Jeanne Dielman is often named among the first great feminist films—which Akerman considered a narrow label, stemming from the fact that female cineastes like her were (and remain) scarce, as were (are) films about women, or even about one sole woman. This may be a feminist statement by virtue of its very existence, true, and it certainly functions in a feminine register, but to imply that that is its primary significance is insulting. Ivone Margulies’ Criterion essay identifies domesticity, maternity and the duties inherent in them as the film’s primary themes. I think the film’s central theme is something more abstract—focus. Let’s be honest: most movies don’t demand your attention, much less your thought. Not the case here. There’s a reason Jeanne’s address is in the title alongside her name: her apartment is just as much a character in this film as her, and it may as well be perceived as her fellow co-protagonist. Her place of residence is latched onto her identity aesthetically as it is socially and politically. By my count, the film contains 218 takes (estimates on Cinemetrics are slightly greater) in 201 minutes, yielding an average shot length just under a minute. All of the shots are static, with zero pans, and quite a few stretch to five minutes—not as long as the typical artsy shots of Tarr, Tarkovsky and Angelopoulos, but still rather long, thus striking a steady balance between pacing and duration. Akerman and her great DP, Babette Mangolte, construct the interior shots so that they are often at table-height, above a seat directly across from where Jeanne may be cooking, eating, etc., dropping the spectator right into her world. Even more vitally and innovatively, all but a few of the film’s shots (and I will discuss those critical few) are rectilinear, head-on, flat-planed, never straying from the four cardinal directions—north, west, south, east. They are inscribed by the apartment’s rigid right angles and thus by its sphere of domesticity. Hence, they are extremely focused. If we focus along with the camera, by film’s end, we will have a total knowledge of the apartment’s layout, and also of Jeanne’s personality as reflected by it. Indeed, focus is Jeanne’s definitive quality—focused as she is on her daily chores. It is when her focus is distracted that the film’s conflict brews.
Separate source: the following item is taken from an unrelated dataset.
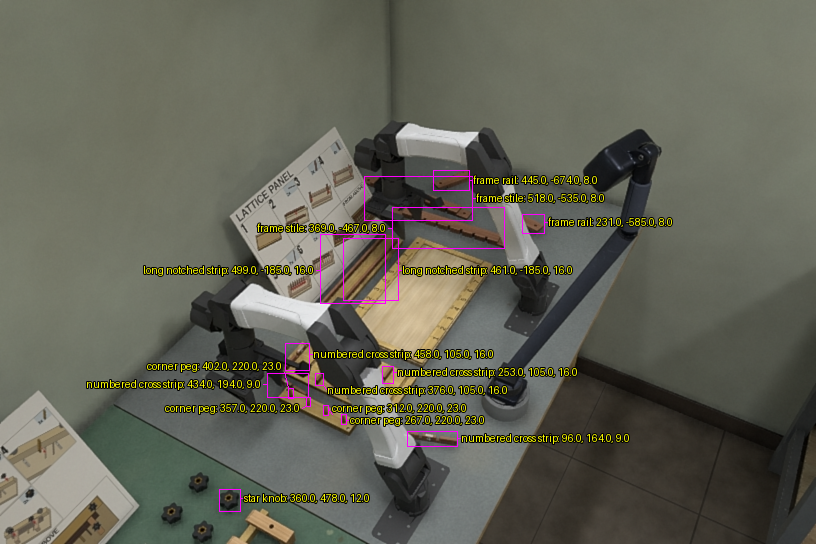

The film opens in medias res, as Jeanne is turning to grab some garnish (or so it looks) to add to a pot. For a couple of minutes, she prepares dinner. That’s the first shot. Second shot: we look down the apartment’s main hallway. She invites a man in, takes his coat, and guides him to her bedroom. Third shot: same angle, with a light change to indicate the time change. They exit the bedroom as clothed as they were when they walked in. Fourth shot: at the door. The man hands her some cash, says he’ll return, and exits. This is all we’re given and all we need to determine Jeanne’s profession, and where lesser filmmakers would have loaded the encounter with cynicism and detached superiority, Akerman settles for a Bressonian mix of simplicity and objectivity. Fifth shot: She moves the cash into a blue-white tureen in her dining room. Sixth shot: She resumes cooking potatoes in the kitchen. To Jeanne Dielman, prostitution is just another chore that has to be done to keep up the household—just another step in the recipe. As the opening minutes proceed, her character starts to take shape. She turns on the lights when she enters a room and turns them off when she exits it, which we can take to mean she’s frugal and doesn’t have much to pay for electricity. When she bathes, she does so thoroughly, not with troubled urgency but with casual duty—as if to say, this is part and parcel of being a courtesan—with no more grace and no less stoicism than she washes dishes in her kitchen sink. The gewgaws in her dining room cabinet are curious; there’s a dog figurine, but no dog to speak of. Akerman films most of this with zero dialogue. That is a true test of a filmmaker’s talent—to harness film’s potential by communicating purely through imagery, to an international audience. You could afford to watch this film with the subtitles off.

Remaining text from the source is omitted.